Dosen Program Studi Sejarah Peradaban Islam Hadiri Seminar Internasional di UNAIR Bahas Provenance dan Repatriasi Warisan Budaya

KabarFAB – Program Studi Sejarah Peradaban Islam (SPI) Fakultas Adab dan Bahasa UIN Raden Mas Said Surakarta turut serta dalam Seminar Internasional bertajuk “Studi Kritis tentang Provenance, Sejarah, dan Warisan Budaya” yang diselenggarakan oleh Perhimpunan Program Studi Sejarah se-Indonesia (PPSI) bekerja sama dengan sejumlah universitas ternama, termasuk Universitas Airlangga (UNAIR), Universitas Andalas, Universitas Hasanuddin, dan Perhimpunan Praktisi Profesi Kesejarahan (P3K).
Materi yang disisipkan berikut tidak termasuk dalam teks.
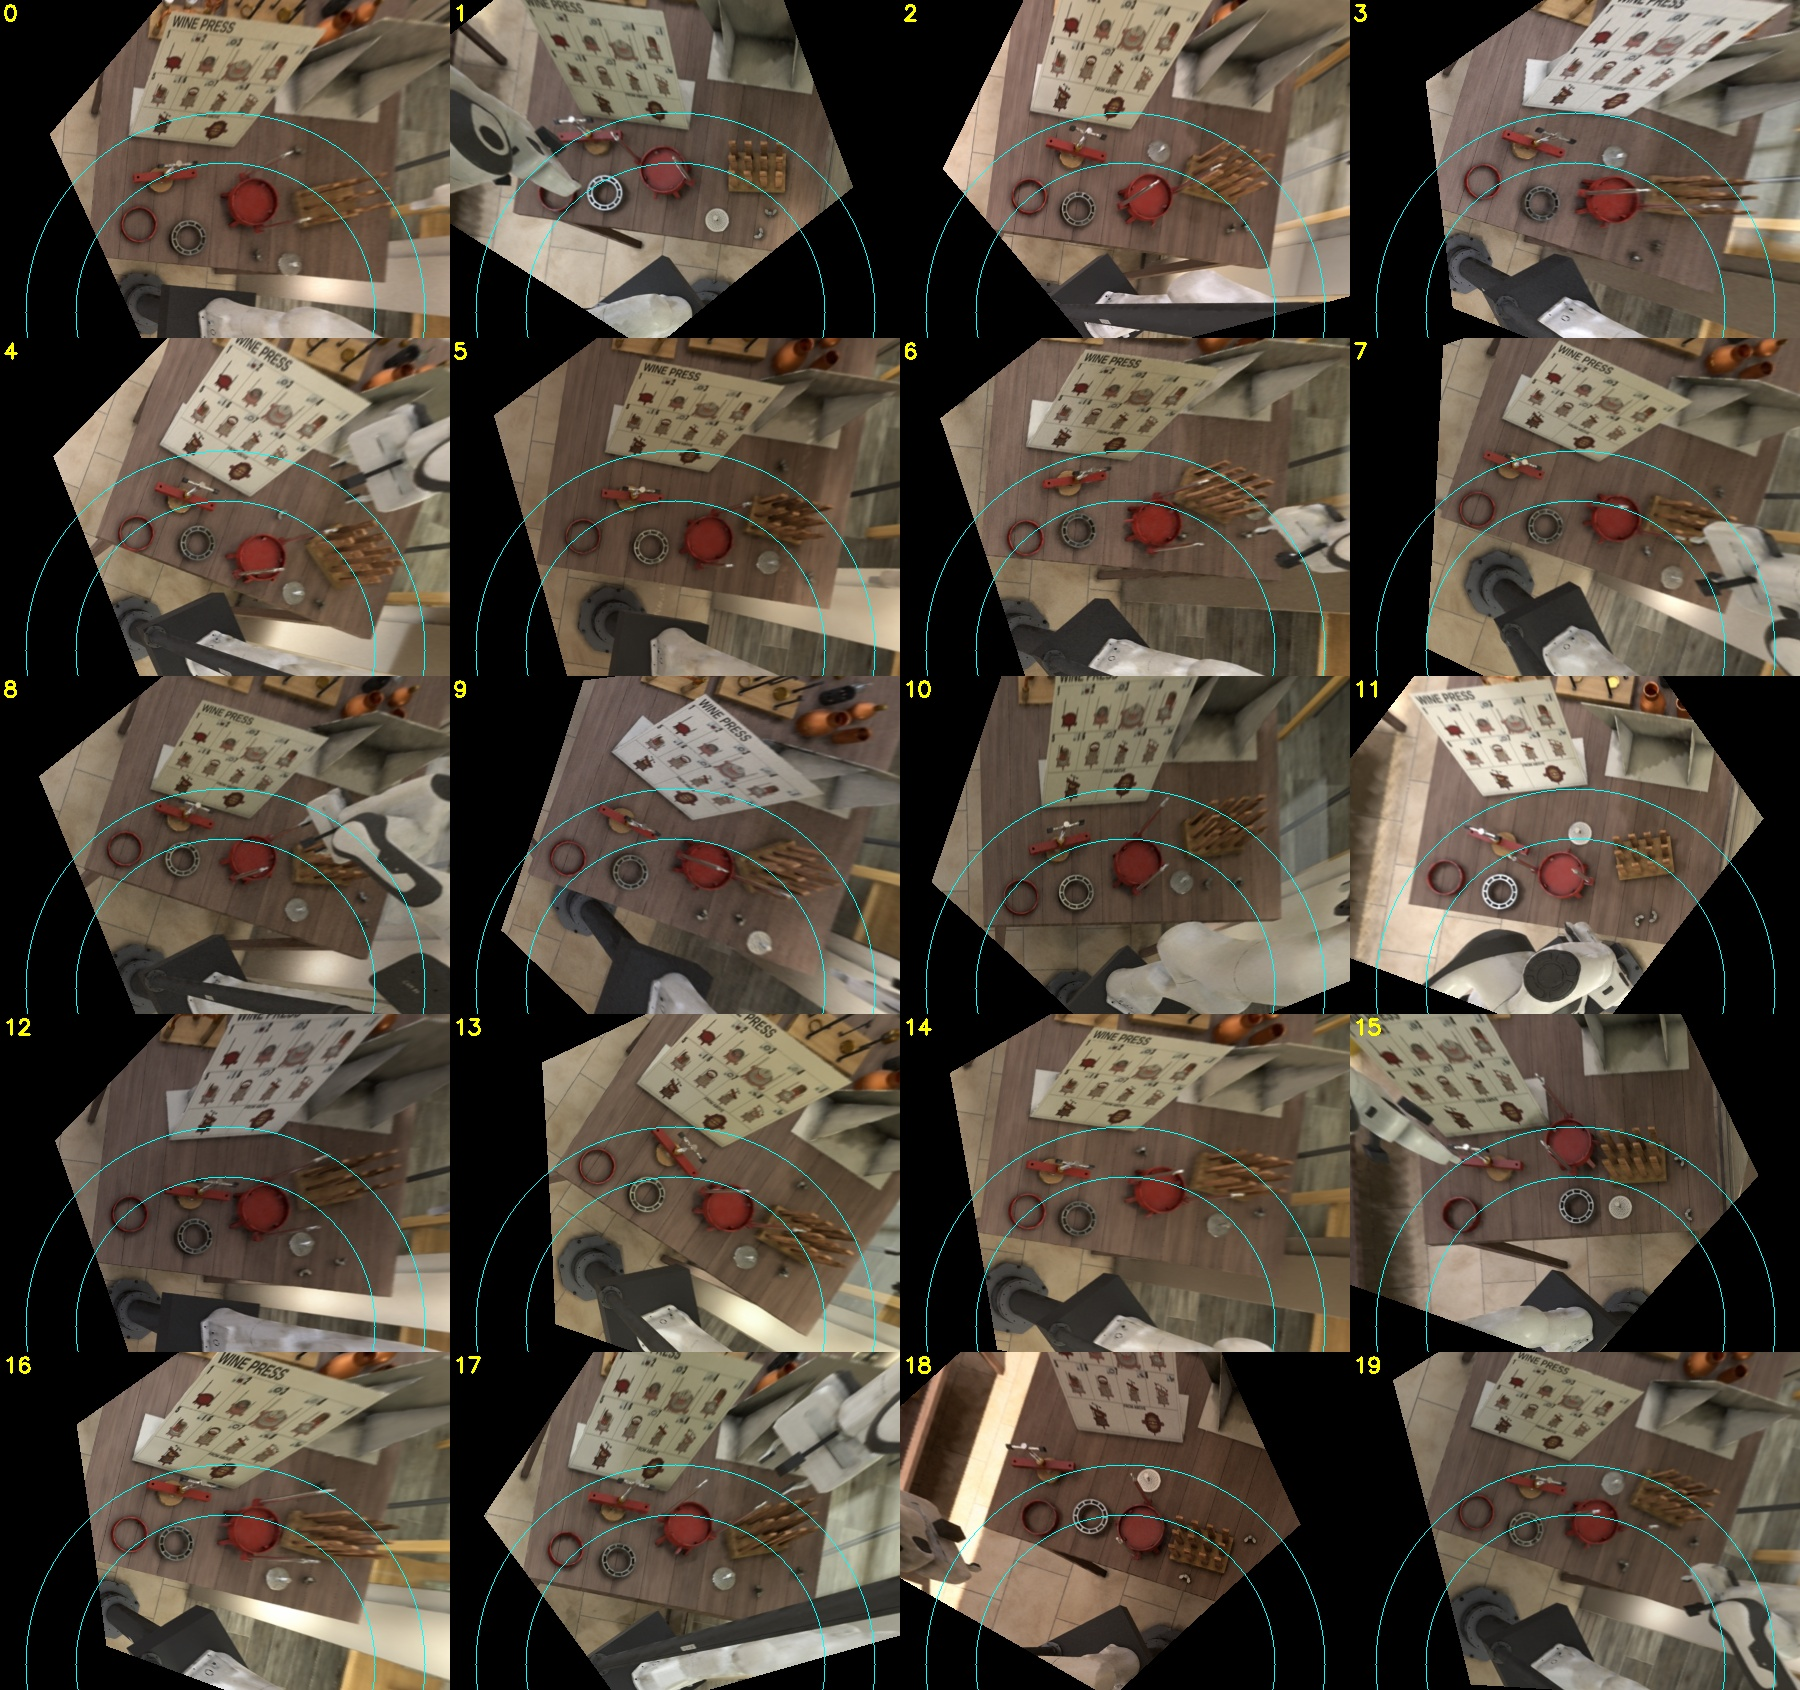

Kegiatan ini berlangsung di Aula Majapahit, lantai 5, Tower ASEEC Kampus B UNAIR, pada tanggal 23 Juni 2025 dan dihadiri oleh akademisi baik dari dalam maupun luar negeri.

Hadir mewakili dari Fakultas Adab dan Bahasa UIN Raden Mas Said Surakarta adalah Sekretaris Jurusan Peradaban Islam, Latif Kusairi, M.A., Koordinator Program Studi Sejarah Peradaban Islam Moh. Ashif Fuadi, M.Hum, dan dosen Sejarah Peradaban Islam, Martina Safitry, M.A. Seminar ini menjadi forum penting untuk mendalami isu provenance, yaitu asal-usul dan perjalanan suatu artefak budaya, termasuk upaya repatriasi tinggalan sejarah Indonesia yang kini berada di luar negeri dan juga mendukung diskursus global mengenai pelestarian sejarah dan budaya.

Seminar ini dihadiri pula oleh beberapa narasumber internasional antara lain, Prof. William Bradley Horton (Akita University) dan Prof. Mayumi Yamamoto (Miyagi University), serta tokoh nasional seperti Prof. Dr. Ismunandar dan Prof. Agus Suwignyo yang juga menyampaikan beberapa gagasan mengenai pentingnya integritas artefak dan urgensi pemulangan warisan budaya. Yang menjadi perhatian utama dalam diskusi ini antara lain mengenai beberapa artefak berharga yang tersebar di Belanda, Portugal, dan Jepang akibat masa kolonial.

Selain sesi pemaparan ilmiah, terdapat juga acara peluncuran buku terbaru PPSI dan pengumuman rencana Kongres PPSI yang akan digelar tahun depan di Universitas Khairun, Ternate. Seminar ini diikuti oleh peserta dari berbagai prodi sejarah di seluruh Indonesia, dan menjadi bagian dari rangkaian seminar internasional PPSI selanjutnya di Makassar.